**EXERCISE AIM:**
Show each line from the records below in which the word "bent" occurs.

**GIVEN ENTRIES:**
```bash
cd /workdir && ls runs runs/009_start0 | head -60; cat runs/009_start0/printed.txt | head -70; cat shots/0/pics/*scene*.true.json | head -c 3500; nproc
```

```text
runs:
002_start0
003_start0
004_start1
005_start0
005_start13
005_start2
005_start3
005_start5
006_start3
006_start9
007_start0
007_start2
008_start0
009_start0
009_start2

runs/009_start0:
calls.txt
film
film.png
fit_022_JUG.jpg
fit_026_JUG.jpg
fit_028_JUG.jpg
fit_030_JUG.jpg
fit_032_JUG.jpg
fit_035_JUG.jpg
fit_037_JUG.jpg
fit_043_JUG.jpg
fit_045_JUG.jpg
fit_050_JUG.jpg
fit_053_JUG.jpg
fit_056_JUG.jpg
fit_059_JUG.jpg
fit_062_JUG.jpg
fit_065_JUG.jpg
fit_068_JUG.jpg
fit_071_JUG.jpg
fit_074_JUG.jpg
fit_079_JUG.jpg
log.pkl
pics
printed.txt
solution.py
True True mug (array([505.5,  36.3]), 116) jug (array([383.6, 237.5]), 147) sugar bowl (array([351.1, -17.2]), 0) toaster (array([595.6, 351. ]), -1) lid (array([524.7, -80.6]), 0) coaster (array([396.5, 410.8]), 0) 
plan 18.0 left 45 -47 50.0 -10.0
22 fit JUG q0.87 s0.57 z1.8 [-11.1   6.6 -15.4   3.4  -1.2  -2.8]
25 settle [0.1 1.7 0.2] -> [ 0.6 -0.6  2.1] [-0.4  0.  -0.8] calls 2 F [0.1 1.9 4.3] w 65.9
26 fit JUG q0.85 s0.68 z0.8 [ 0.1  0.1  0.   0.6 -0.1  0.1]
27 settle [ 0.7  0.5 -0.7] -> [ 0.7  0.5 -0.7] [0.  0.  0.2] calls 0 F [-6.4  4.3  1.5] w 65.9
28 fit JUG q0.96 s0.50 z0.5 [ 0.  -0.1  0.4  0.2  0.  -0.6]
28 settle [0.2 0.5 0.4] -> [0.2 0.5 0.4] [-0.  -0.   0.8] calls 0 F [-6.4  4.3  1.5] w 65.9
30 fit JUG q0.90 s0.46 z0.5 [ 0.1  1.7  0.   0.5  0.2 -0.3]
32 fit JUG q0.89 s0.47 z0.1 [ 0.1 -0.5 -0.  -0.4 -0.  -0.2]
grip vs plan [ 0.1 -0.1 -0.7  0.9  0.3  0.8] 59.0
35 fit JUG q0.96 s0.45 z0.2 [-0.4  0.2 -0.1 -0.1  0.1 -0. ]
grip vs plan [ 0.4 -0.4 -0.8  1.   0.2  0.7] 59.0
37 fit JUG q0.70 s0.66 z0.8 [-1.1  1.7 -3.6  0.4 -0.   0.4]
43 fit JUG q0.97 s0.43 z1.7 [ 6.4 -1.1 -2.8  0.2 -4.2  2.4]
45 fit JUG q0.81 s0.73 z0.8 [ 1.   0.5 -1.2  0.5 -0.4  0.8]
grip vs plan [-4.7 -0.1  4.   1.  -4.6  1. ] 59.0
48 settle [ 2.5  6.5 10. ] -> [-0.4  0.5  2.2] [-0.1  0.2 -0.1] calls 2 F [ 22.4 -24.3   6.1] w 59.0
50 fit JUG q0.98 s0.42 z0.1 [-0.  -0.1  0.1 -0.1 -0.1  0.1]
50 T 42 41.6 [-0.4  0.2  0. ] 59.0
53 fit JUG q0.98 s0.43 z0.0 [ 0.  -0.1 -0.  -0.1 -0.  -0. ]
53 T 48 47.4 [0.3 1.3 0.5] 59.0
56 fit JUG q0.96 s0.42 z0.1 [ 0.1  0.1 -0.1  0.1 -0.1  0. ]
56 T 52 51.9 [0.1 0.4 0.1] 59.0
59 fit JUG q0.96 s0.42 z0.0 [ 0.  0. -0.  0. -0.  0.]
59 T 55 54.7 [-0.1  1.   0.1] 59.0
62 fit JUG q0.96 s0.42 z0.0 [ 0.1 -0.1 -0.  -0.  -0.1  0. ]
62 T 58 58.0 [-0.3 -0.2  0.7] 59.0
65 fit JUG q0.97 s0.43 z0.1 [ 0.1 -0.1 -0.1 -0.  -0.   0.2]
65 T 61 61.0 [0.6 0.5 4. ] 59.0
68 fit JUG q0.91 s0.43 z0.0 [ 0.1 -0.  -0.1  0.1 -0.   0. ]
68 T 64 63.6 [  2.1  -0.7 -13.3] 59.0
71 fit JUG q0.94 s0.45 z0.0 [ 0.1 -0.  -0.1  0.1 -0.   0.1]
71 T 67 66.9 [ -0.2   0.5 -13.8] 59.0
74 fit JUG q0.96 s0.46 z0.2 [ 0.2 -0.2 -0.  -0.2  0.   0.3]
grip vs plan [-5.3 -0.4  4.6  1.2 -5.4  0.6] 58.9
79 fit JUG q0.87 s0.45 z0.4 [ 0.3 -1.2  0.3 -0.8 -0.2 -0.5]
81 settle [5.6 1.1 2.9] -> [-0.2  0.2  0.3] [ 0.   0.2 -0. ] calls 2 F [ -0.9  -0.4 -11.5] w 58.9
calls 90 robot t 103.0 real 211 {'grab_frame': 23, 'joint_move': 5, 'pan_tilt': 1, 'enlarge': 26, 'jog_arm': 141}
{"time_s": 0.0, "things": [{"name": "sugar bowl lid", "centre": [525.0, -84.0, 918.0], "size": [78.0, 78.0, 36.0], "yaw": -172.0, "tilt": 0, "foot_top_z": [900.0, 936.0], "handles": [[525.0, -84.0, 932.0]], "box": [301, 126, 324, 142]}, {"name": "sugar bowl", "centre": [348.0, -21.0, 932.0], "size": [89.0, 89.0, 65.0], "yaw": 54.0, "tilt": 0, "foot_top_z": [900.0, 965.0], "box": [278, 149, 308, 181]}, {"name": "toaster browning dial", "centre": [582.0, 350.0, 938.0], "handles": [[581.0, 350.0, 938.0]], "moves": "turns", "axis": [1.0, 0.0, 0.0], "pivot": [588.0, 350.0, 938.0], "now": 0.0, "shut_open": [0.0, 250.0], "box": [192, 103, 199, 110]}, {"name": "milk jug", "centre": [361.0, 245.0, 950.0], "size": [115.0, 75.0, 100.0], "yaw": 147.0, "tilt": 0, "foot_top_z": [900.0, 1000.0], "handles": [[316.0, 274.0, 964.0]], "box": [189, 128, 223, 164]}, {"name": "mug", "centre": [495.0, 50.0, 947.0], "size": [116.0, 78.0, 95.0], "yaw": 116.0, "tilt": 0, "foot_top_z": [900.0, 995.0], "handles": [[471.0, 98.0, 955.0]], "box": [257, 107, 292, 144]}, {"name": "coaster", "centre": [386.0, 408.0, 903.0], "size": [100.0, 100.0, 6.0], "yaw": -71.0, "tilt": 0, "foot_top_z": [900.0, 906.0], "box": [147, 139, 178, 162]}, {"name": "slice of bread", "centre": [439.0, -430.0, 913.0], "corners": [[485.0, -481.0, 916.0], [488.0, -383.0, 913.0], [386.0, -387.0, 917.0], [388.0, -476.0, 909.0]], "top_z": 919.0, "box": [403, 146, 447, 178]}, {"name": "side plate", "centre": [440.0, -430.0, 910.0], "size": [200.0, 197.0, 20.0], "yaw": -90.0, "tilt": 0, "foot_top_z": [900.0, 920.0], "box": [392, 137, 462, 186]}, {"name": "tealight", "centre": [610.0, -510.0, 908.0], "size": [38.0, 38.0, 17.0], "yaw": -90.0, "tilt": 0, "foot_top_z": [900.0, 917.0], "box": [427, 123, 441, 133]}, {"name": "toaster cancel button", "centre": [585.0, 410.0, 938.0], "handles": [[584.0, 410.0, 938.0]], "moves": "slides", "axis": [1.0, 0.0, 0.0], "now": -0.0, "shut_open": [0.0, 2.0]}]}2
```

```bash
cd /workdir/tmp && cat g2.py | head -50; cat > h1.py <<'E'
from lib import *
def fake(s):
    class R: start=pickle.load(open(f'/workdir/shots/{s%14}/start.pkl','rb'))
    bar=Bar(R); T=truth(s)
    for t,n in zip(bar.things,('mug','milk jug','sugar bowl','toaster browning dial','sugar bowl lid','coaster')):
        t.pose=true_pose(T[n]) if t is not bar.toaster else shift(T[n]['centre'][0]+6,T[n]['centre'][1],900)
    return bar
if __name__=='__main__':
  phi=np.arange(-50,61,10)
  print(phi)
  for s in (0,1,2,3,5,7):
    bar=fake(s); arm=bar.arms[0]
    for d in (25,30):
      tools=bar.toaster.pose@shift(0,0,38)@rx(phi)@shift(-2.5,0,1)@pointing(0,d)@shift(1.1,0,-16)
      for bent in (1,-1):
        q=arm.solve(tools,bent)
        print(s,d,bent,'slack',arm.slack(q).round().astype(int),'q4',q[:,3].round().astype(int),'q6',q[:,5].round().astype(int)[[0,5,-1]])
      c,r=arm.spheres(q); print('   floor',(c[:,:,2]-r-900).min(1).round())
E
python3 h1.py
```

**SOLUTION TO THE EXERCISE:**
      for bent in (1,-1):
        q=arm.solve(tools,bent)
        print(s,d,bent,'slack',arm.slack(q).round().astype(int),'q4',q[:,3].round().astype(int),'q6',q[:,5].round().astype(int)[[0,5,-1]])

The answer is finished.